Con tantas prisas y con la
bufanda que casi me tapa los ojos, no me doy cuenta de que la cafetería a la
que suelo ir siempre, está cerrada. Abro mucho los ojos y me acerco aún más a
ella. Hay un cartel enganchado en la persiana que tapa el local. Lo leo.
«Cerrado por defunción»
Aprieto los labios. Me cuesta
reprimir las lágrimas. Y no lo hago. Imagino cómo lo estará pasando Claudia, la
propietaria de la cafetería… Siempre se porta muy bien conmigo. Es una chica
fantástica, muy dinámica y alegre. Me cuesta imaginarla triste y llorando,
encerrada en su casa…
Dejo atrás el local, secándome
las lágrimas, pues el aire que me empuja es como un cuchillo sobre mi mejilla
mojada.
Paseo un rato por la misma
avenida en la que está la cafetería de Claudia.
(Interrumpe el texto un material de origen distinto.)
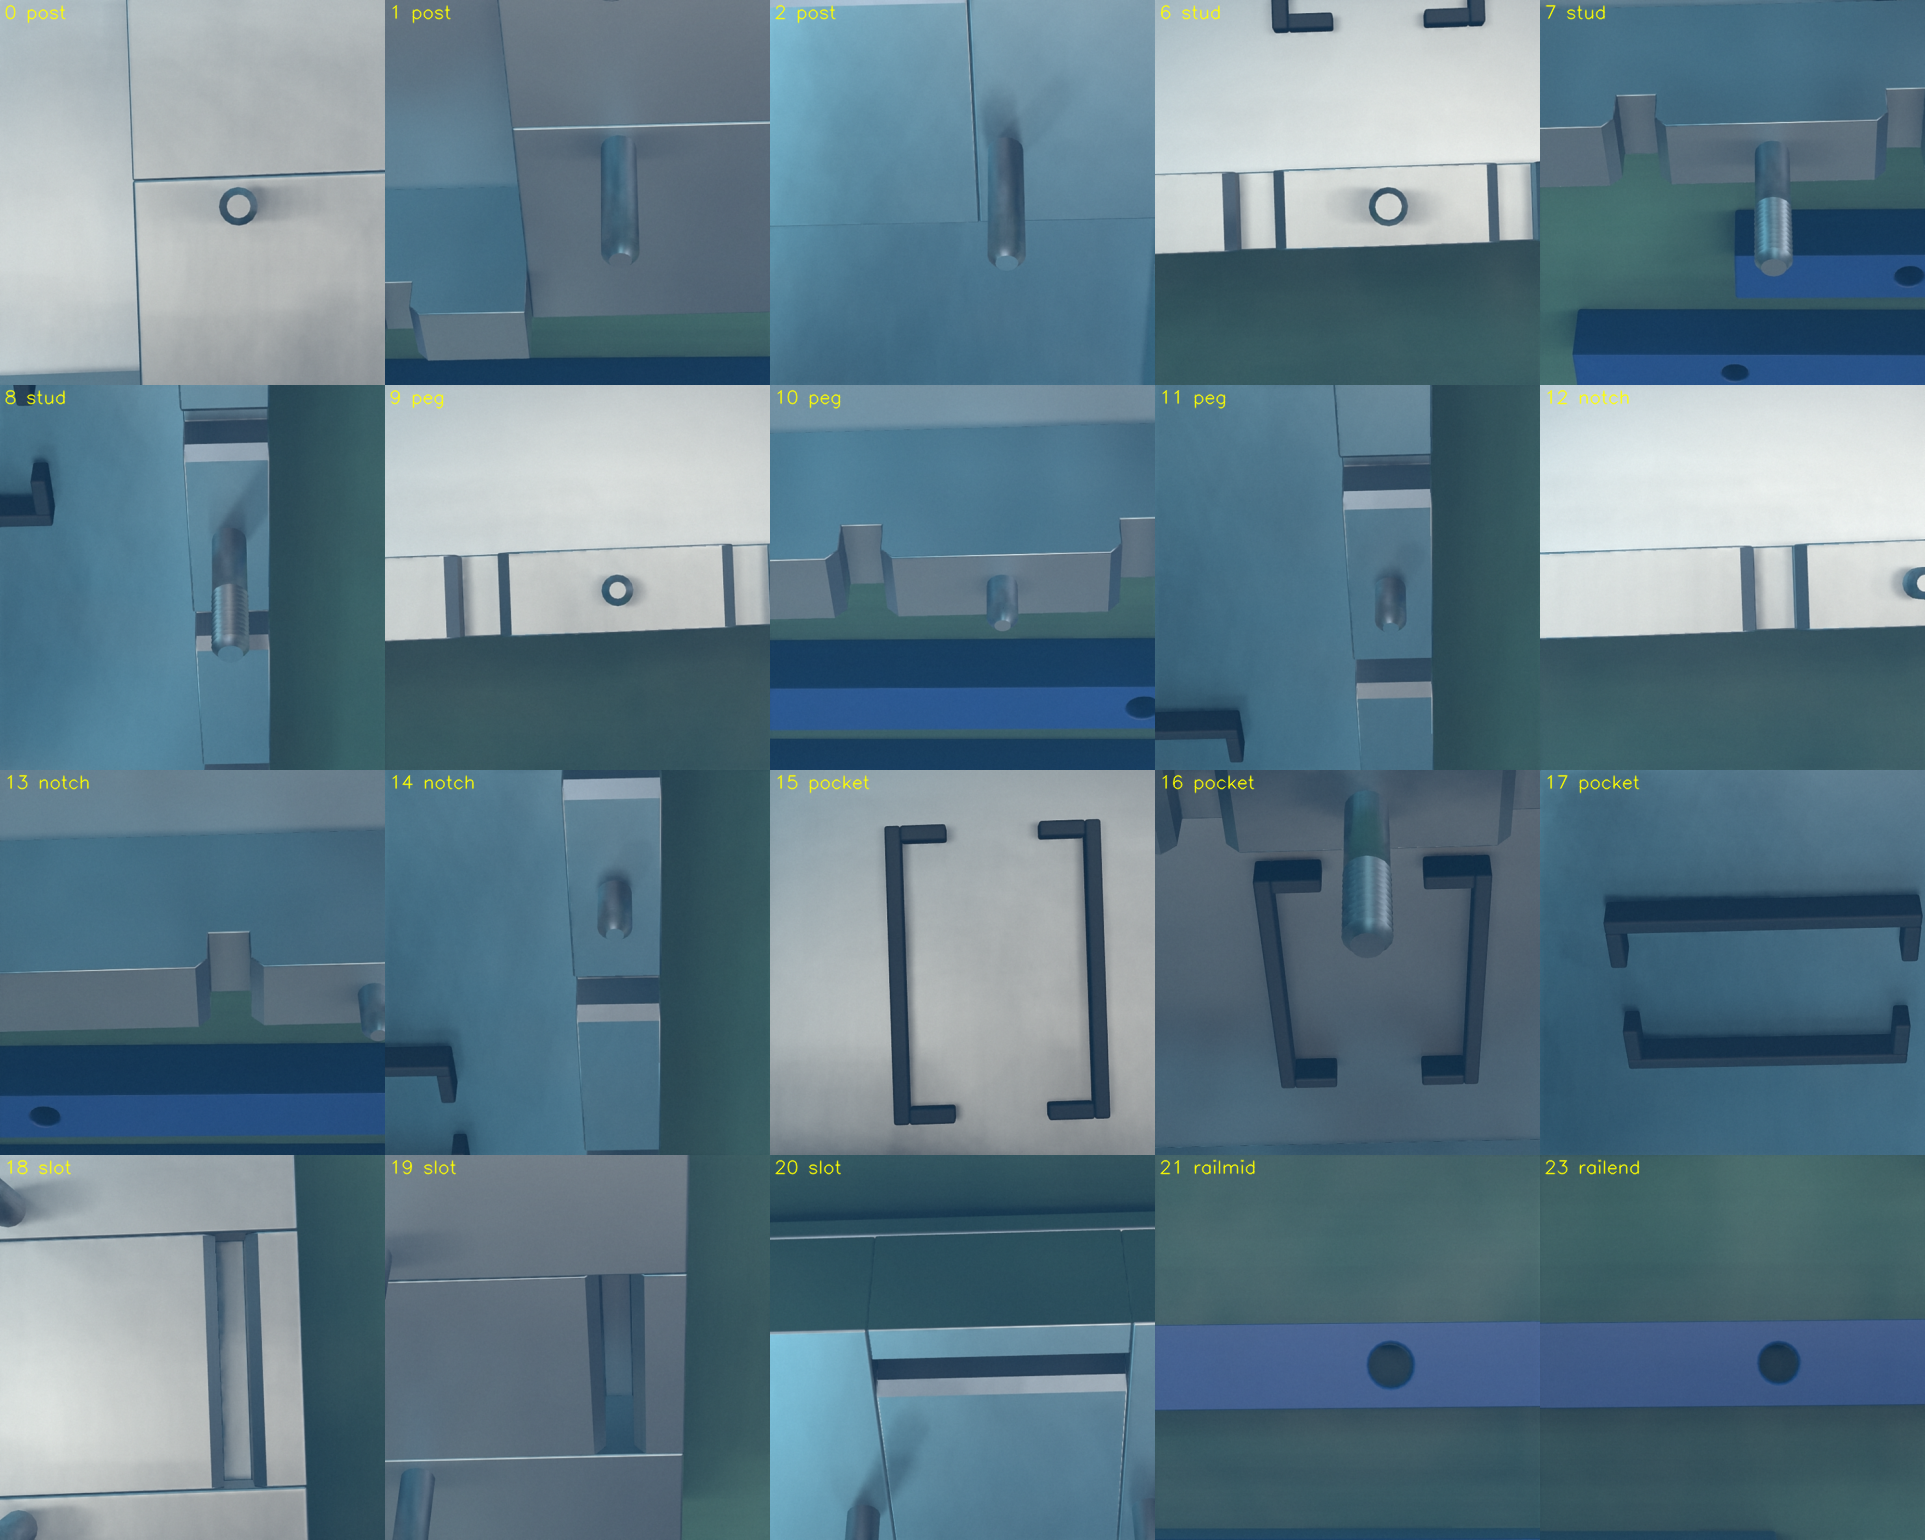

Pensando en todo y en nada,
fijándome en los bares para escoger cual es el mejor. Pero todos están
abarrotados de gente. Me gusta trabajar con un poco de silencio, tranquilidad,
y todos tienen un ambiente tan “bueno” que lo hacen malo. Sí que tiene la gente
dinero… No hay bar que no deje a su paso un barullo insoportable. Pero tengo
que elegir. Esta es una búsqueda sin sentido y como tarde mucho más no me va a
quedar tiempo para nada. Miro la hora. 21:45. Se me acaba el tiempo. Así que decido sentarme en el siguiente bar
que encuentro. Bueno, al menos lo que encuentro no es un restaurante ni un bar
con hombres pegados a las cervezas. Es como más informal, sin pasarse, algo
juvenil. Aunque hay gente de todas las edades, y también está abarrotado.
Al entrar paso totalmente
desapercibida. Andar por aquí es casi imposible. Es grande, pero hay gente por
todos lados. Caminan hacia su mesa. Se acercan para comprar una bolsa de
patatas chips. Se van. Vienen. Salen a fumar. Entran de fumar. De todo. Y
encontrar una mesa me resulta casi imposible. Pero en una esquina del local,
como si estuviese echa para mí, hay una mesa pegada a la pared con una silla
negra. Resulta satisfactoria encontrarla, pero me aplasta la cruda realidad. Me
acerco rápido a ella para que no se me adelante nadie. Me siento y observo a la
gente. Todo el mundo está animado, charlan, ríen, y hacen bromas. Nadie está
sólo. Aunque, una vez más, antes de que consiga deprimirme eso, saco mi
portátil y lo empiezo a encender. Un camarero se me acerca.
-
¿Qué va a tomar, señorita?- Escuchar “señorita”
me saca una sonrisa.
-
Café con leche, por favor.
-
Bien-dice mientras lo apunta en una mini
libreta-. Ahora mismo se lo traigo.-Y también sonríe.
Cuando se marcha, en la
pantalla del ordenador ya ha aparecido la foto de inicio (un simple fondo
negro) y me pide la contraseña. Tecleo rápido los ocho dígitos. Cuando clico en
el Word correspondiente tarda un poco más de lo habitual en aparecer. Me pone
nerviosa. Estoy deseando seguir con esta investigación ahora que se pone
interesante. Pero cuando me aparece la pantalla llena de letras me quedo en
blanco. El barullo de la gente me desconcentra un poco, así que intento
relajarme.
Cinco minutos más tarde me
traen el café. Lo pruebo. Quema mucho… Lo dejo reposar un rato. Cierro los ojos
y dejo la mente en blanco. De repente tengo demasiado calor, aunque me haya
quitado la bufanda y la chaqueta. Hace mucho calor… Demasiado. Empiezo a sudar…
A sudar mucho. Y mis manos empiezan a temblar.